Elsewhere, Brian is still struggling with whether or not to go to Vulva's performance. He eventually decides to go and seeks fashion advise from Tim and Daisy, as well as subtle support. He tries, weakly, to dissuade them from going but the promise of free booze is too strong from him to break. They all arrive at the theater to see two hours of total non-sense about cleaning supplies. After the play is over, Daisy tries to make nice with Hoover (Vulva's partner) but he's set on antagonizing her, although she's oblivious to it. Brian attempts to speak with Vulva, but she shuts him down as well. Meanwhile, in the background, Tim eats some twiglets, hallucinates about zombies again and punches out Vulva. He drags Brian and Daisy out of the theater and passes out on the couch when he's successfully saved them from the zombies.
When Tim wakes up, Daisy explains what happened that night and discovers her rejection letter from the magazine.

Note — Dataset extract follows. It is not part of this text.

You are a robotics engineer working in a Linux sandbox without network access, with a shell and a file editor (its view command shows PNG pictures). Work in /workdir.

In the last scene she reimagines the entire situation as a piece of performance art based on something she said about rabbits.
Notes
Arc Advancement
Happenings
Characters
Referbacks
Trivia
The Show
Behind the Scenes
- Inspiration: The zombie sequences in this episode inspired Simon Pegg and Edgar Wright to make Shaun of the Dead, their romantic zombie comedy film released in 2004. The two reportedly liked doing the hallucination scenes so much that they were inspired to carry them out in feature film form.
Allusions and References
- Resident Evil 2: Tim spends hours playing Resident Evil 2 on speed in this episode and hallucinates about zombies. Resident Evil is a series of survival horror video games released primarily on the Sony Playstation about survivors of a zombie apocalypse centralized in the town of Raccoon City. Players fight their way through the hordes and attempt to uncover a conspiracy about the origins of the plague. Resident Evil 2, the second in the series, was released on Playstation on January 21, 1998.
- The Conversation: When Daisy jokes about how no one is listening in on them, the camera moves to the other side of a wall, showing a man spying on the two. This is a reference to the film The Conversation, starring Gene Hackman as a paranoid man who believes the neighbors he's spying on will be murdered.
- Suzi Quatro: Suzi Quatro is an American singer-songwriter who also appeared in the television series Happy Days as Leather Tuscadero. She is more well known in Britain as the host of a weekly radio program on BBC Radio 2 called Rockin' with Suzi Q. She notably dresses in all leather at concert performances, which leads Tim to think that's what lesbians might dress like. In fact, Quatro is married to a concert promoter and has two children.